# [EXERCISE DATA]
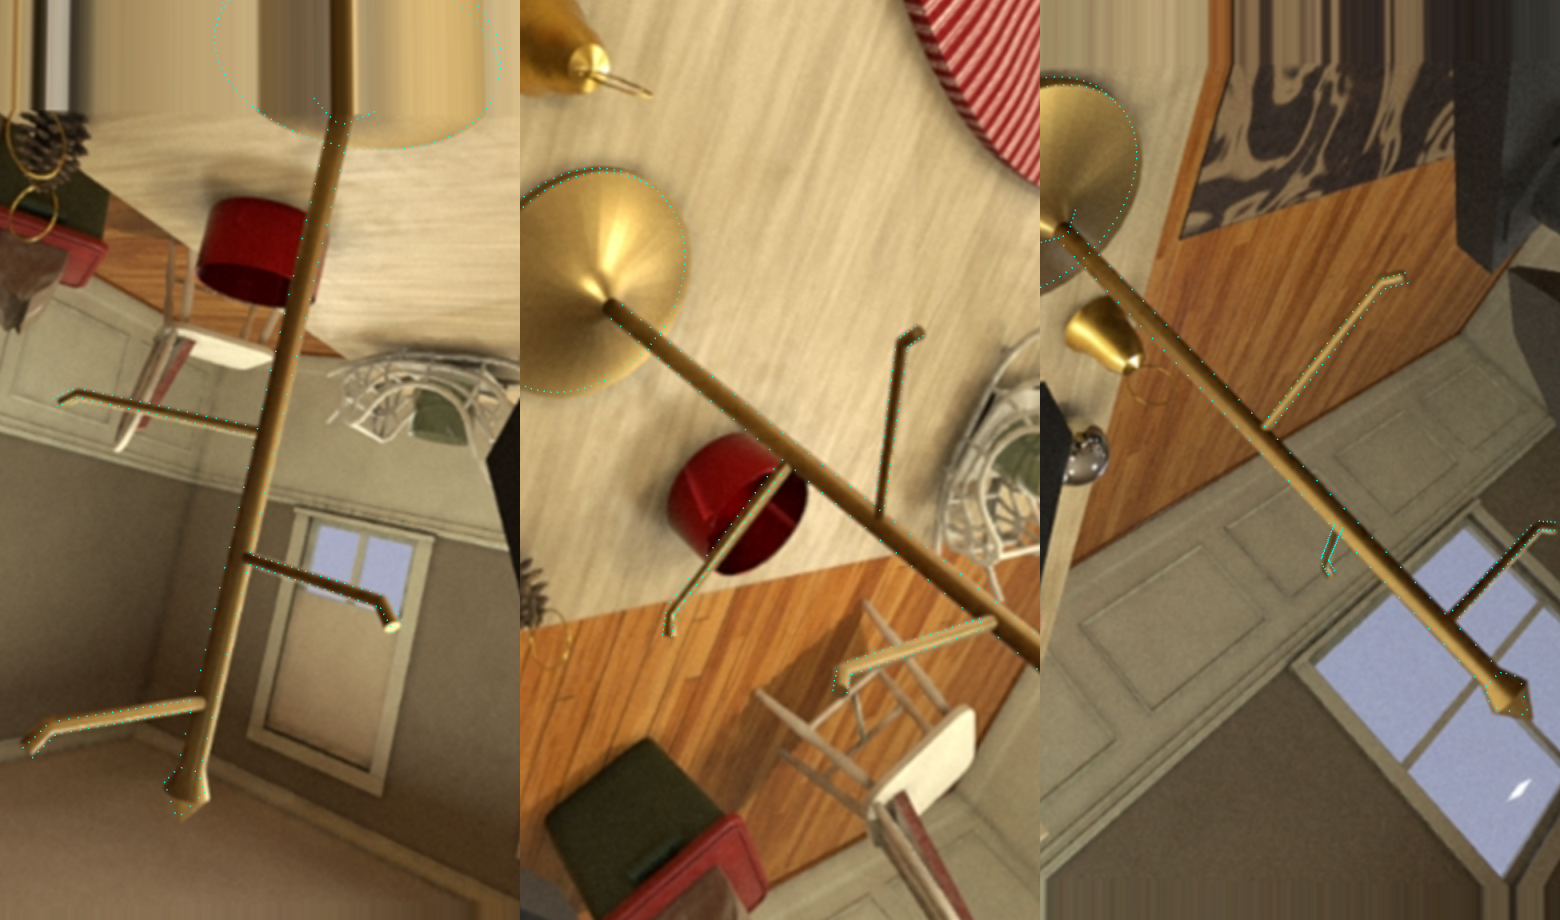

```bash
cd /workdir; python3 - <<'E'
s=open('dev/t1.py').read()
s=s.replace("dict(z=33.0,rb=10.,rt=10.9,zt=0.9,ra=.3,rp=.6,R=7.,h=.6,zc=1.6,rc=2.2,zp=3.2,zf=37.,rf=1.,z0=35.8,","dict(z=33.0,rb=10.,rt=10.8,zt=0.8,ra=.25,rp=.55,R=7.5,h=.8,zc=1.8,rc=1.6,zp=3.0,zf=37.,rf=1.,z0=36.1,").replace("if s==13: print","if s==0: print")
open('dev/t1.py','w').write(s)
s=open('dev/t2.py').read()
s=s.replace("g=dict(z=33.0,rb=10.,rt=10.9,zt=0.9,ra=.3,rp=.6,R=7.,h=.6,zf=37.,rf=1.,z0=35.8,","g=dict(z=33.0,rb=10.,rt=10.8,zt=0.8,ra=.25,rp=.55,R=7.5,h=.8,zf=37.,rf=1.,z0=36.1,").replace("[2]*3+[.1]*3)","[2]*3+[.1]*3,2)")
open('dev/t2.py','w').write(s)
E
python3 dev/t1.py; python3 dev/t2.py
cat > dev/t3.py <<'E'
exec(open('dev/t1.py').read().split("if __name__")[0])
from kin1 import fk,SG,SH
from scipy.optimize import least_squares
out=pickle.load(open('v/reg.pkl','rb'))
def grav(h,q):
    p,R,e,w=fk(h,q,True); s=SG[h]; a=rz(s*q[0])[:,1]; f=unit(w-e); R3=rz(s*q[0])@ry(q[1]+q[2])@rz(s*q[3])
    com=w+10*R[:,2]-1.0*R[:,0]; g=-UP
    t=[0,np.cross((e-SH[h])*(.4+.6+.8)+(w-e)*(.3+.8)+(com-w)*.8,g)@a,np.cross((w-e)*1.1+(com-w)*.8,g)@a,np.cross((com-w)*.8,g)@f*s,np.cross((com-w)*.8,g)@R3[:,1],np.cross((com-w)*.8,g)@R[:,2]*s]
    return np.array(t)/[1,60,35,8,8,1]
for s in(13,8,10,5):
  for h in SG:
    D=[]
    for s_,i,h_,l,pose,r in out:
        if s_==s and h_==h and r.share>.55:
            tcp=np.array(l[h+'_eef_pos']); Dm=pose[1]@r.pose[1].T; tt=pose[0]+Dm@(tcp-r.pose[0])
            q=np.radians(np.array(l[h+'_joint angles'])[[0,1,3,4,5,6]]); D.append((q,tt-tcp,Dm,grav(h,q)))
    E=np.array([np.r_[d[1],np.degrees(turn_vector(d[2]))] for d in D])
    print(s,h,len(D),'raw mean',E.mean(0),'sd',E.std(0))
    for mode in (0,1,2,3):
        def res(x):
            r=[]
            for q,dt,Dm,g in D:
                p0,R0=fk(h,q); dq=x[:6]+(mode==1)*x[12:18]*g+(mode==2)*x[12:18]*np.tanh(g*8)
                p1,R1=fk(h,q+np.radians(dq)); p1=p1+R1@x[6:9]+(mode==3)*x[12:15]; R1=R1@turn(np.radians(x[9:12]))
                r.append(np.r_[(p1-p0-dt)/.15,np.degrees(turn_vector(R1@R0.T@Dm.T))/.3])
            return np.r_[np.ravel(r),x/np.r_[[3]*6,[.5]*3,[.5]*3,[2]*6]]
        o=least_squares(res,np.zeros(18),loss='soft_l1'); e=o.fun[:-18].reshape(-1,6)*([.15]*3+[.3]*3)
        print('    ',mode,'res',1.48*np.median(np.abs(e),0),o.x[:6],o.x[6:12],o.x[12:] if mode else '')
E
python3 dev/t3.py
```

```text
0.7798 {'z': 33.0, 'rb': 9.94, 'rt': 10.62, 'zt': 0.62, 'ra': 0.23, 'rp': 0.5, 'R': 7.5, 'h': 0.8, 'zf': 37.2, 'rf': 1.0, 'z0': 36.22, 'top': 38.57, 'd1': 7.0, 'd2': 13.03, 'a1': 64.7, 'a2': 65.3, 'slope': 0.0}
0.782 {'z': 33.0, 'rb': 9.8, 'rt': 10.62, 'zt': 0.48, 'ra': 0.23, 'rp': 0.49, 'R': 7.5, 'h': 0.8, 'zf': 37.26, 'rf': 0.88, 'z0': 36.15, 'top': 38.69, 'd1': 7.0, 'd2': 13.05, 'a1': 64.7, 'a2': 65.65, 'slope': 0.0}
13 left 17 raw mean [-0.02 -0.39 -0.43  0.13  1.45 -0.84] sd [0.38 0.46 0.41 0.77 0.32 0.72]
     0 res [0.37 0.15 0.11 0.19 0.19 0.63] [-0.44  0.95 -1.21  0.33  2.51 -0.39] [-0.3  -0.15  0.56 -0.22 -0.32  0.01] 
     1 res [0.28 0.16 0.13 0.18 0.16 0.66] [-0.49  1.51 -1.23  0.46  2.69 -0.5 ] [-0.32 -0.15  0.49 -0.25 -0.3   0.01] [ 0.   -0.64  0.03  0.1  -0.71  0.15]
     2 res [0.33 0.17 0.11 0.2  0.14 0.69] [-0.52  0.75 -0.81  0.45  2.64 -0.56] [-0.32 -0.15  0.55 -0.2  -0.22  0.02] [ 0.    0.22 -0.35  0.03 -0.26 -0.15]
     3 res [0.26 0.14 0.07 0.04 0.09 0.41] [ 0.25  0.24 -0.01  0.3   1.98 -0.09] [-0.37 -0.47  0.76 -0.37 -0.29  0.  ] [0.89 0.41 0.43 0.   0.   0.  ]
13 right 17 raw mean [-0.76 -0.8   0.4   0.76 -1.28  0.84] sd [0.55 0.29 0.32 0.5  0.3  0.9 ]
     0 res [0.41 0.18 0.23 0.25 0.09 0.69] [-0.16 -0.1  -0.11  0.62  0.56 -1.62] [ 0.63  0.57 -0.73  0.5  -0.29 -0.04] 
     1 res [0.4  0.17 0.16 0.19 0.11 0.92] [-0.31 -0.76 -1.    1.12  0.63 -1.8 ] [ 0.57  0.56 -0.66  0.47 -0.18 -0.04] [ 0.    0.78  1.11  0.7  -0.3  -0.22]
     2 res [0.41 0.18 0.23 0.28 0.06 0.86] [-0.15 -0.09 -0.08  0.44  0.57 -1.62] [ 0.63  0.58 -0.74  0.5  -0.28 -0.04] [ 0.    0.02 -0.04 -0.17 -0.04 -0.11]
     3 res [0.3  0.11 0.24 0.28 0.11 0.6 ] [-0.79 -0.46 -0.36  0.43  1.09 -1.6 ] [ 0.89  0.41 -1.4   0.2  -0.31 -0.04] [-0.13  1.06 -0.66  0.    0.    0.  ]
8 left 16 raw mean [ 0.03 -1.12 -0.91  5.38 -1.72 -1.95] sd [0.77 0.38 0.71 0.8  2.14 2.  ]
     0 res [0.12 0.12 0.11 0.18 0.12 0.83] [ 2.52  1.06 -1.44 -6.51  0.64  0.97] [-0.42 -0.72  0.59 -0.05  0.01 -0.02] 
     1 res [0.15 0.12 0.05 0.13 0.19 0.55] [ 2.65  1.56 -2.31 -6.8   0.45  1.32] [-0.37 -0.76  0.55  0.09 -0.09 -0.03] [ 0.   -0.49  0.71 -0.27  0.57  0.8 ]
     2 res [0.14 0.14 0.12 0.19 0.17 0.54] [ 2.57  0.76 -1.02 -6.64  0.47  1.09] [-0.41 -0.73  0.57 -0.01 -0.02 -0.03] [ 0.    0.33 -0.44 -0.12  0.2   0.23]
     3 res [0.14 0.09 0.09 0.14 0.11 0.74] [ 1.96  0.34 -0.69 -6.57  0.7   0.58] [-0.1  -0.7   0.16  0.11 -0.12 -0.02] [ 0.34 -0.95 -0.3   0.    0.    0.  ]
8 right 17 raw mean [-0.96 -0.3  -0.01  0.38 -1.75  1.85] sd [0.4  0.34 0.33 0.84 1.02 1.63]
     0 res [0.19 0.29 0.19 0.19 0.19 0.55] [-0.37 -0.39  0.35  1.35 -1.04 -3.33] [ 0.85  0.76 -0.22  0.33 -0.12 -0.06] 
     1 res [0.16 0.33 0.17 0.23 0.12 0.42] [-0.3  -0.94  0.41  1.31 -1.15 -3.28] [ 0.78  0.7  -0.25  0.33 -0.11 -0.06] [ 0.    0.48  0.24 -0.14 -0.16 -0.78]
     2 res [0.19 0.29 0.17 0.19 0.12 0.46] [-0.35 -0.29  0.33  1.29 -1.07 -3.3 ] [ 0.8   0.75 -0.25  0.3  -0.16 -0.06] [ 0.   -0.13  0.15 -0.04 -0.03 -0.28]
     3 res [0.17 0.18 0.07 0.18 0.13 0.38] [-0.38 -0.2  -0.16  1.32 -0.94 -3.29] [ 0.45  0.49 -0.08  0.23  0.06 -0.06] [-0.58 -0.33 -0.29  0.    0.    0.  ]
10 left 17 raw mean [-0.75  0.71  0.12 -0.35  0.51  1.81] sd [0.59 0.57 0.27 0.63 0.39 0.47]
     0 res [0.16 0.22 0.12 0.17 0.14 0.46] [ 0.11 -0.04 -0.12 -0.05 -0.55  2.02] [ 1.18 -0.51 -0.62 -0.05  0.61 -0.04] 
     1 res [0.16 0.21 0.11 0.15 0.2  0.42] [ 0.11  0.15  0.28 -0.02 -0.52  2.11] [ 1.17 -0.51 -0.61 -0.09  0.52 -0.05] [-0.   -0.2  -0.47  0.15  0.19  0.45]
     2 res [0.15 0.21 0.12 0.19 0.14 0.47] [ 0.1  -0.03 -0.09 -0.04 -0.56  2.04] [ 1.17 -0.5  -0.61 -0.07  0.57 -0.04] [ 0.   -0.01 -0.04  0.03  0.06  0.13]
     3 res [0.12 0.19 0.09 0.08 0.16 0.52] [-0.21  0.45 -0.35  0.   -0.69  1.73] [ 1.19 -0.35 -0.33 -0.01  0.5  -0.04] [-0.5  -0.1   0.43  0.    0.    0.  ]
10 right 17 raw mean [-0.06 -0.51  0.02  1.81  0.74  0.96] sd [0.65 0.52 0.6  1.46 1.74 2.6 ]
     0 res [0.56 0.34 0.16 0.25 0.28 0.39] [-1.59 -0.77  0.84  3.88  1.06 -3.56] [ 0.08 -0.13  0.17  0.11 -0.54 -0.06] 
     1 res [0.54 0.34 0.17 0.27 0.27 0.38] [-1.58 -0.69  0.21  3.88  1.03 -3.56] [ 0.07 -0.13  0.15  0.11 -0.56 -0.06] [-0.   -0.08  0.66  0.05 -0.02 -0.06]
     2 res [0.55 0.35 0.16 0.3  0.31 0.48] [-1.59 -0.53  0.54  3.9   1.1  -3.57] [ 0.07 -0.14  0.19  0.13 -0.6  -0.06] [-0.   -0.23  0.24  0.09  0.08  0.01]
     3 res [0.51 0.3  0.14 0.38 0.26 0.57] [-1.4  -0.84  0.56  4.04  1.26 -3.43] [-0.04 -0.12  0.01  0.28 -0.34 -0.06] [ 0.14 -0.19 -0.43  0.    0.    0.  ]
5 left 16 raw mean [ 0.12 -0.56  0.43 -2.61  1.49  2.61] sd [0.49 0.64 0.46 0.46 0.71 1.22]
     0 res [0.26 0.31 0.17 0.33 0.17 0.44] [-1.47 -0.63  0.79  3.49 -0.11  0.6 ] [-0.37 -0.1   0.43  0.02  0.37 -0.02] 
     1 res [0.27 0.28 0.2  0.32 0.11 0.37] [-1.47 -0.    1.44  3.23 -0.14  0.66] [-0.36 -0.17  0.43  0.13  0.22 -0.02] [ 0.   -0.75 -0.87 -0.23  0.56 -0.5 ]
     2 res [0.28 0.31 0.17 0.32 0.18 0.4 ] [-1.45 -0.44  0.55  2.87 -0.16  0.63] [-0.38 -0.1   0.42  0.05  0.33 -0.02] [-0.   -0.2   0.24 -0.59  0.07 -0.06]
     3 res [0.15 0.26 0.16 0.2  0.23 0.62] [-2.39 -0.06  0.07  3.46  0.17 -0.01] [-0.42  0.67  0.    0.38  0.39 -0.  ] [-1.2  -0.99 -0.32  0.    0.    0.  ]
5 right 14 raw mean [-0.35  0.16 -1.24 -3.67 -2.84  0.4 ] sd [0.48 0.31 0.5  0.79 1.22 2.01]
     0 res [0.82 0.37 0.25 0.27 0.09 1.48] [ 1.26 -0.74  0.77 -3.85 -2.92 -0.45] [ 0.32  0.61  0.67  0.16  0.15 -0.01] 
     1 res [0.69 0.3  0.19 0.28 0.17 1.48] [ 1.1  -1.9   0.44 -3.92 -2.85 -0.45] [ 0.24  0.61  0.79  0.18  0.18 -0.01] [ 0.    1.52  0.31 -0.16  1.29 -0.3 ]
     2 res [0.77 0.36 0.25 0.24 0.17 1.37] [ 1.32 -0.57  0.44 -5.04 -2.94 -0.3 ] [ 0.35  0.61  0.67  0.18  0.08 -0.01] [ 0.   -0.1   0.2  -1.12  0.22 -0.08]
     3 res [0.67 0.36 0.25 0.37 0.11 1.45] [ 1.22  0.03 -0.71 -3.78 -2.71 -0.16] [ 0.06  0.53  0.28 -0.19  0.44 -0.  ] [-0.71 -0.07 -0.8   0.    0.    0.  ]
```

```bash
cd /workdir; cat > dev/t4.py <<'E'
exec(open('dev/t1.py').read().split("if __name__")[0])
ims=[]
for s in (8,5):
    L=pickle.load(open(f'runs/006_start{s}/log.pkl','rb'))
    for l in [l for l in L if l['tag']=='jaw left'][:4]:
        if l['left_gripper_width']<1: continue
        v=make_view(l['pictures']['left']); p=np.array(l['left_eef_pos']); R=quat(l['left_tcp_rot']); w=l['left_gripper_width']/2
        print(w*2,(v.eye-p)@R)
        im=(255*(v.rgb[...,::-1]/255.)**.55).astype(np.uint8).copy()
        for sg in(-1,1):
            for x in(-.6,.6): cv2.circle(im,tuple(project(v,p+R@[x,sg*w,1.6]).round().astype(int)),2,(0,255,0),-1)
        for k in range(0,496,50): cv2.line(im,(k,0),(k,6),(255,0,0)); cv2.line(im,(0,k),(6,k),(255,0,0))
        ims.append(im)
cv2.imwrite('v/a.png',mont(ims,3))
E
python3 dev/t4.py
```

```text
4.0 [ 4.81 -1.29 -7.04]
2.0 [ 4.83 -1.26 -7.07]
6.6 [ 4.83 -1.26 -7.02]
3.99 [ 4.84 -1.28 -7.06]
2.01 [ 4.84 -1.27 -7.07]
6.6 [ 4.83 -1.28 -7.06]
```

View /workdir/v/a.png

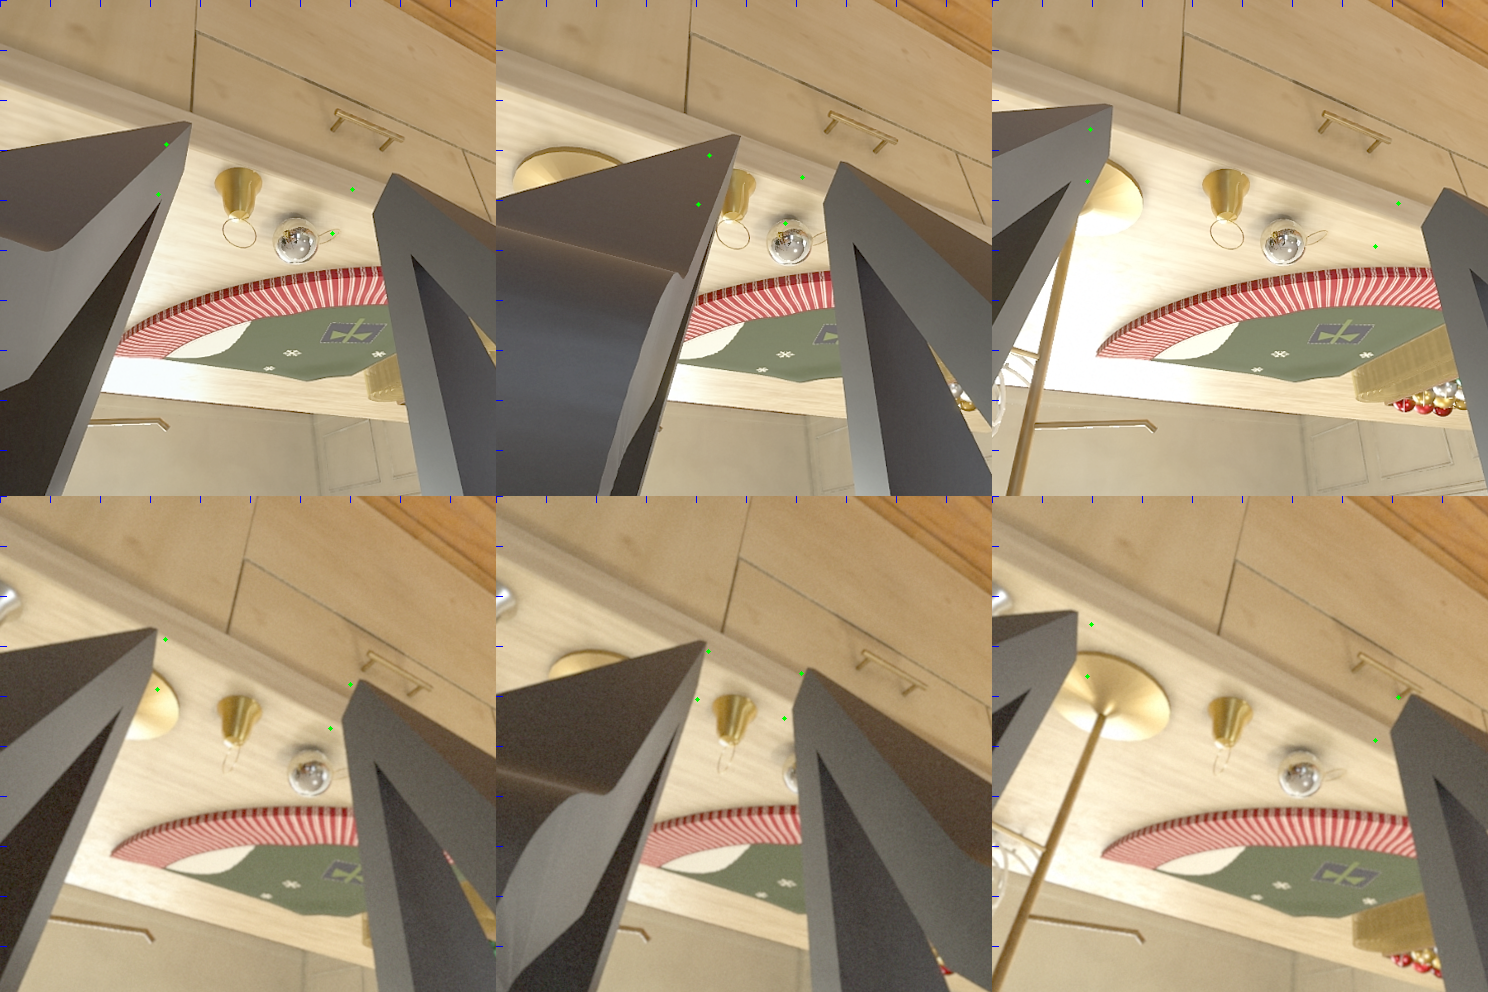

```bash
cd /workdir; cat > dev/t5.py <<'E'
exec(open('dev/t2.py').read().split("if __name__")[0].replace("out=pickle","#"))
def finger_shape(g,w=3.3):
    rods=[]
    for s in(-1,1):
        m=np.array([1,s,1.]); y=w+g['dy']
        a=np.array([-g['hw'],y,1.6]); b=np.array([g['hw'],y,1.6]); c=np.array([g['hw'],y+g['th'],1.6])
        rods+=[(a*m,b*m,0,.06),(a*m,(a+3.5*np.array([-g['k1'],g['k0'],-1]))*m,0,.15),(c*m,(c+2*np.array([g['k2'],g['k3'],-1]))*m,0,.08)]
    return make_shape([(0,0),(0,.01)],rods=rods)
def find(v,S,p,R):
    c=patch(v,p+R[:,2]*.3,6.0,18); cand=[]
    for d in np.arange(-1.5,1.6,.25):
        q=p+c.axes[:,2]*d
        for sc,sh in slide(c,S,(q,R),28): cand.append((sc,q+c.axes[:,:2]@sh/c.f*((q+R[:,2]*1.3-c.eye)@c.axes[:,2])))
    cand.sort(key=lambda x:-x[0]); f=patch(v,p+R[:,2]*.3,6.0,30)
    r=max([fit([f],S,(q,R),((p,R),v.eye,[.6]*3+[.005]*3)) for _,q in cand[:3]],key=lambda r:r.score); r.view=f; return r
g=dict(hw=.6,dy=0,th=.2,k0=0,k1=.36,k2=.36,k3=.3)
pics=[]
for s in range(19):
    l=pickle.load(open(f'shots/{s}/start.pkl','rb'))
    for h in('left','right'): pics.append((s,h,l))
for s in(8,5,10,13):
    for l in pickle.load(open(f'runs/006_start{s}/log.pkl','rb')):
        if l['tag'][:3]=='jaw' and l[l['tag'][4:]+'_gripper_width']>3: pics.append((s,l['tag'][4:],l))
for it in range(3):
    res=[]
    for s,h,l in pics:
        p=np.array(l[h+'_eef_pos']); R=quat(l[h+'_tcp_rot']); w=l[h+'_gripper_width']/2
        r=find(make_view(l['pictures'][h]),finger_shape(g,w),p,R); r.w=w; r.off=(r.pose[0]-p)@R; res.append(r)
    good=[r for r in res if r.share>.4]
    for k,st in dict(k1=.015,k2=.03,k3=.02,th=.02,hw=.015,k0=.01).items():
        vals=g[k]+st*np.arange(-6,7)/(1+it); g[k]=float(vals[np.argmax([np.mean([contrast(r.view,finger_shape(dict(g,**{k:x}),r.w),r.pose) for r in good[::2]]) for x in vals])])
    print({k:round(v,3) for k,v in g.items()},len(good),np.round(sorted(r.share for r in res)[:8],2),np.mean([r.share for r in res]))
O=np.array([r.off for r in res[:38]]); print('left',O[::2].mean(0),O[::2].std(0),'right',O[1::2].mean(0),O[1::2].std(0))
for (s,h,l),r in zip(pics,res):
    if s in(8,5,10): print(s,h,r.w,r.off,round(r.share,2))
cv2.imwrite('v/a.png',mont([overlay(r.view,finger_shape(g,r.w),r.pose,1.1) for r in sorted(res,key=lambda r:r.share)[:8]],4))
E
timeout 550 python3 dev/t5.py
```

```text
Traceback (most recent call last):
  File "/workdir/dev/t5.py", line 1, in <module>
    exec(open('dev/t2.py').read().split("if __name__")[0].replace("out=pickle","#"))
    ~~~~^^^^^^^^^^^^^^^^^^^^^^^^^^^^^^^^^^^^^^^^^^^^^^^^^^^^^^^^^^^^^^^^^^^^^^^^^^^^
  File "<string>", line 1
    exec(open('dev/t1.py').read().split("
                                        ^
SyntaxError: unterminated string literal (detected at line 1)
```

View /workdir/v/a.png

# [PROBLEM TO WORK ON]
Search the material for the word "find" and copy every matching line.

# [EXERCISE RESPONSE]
def find(v,S,p,R):
        r=find(make_view(l['pictures'][h]),finger_shape(g,w),p,R); r.w=w; r.off=(r.pose[0]-p)@R; res.append(r)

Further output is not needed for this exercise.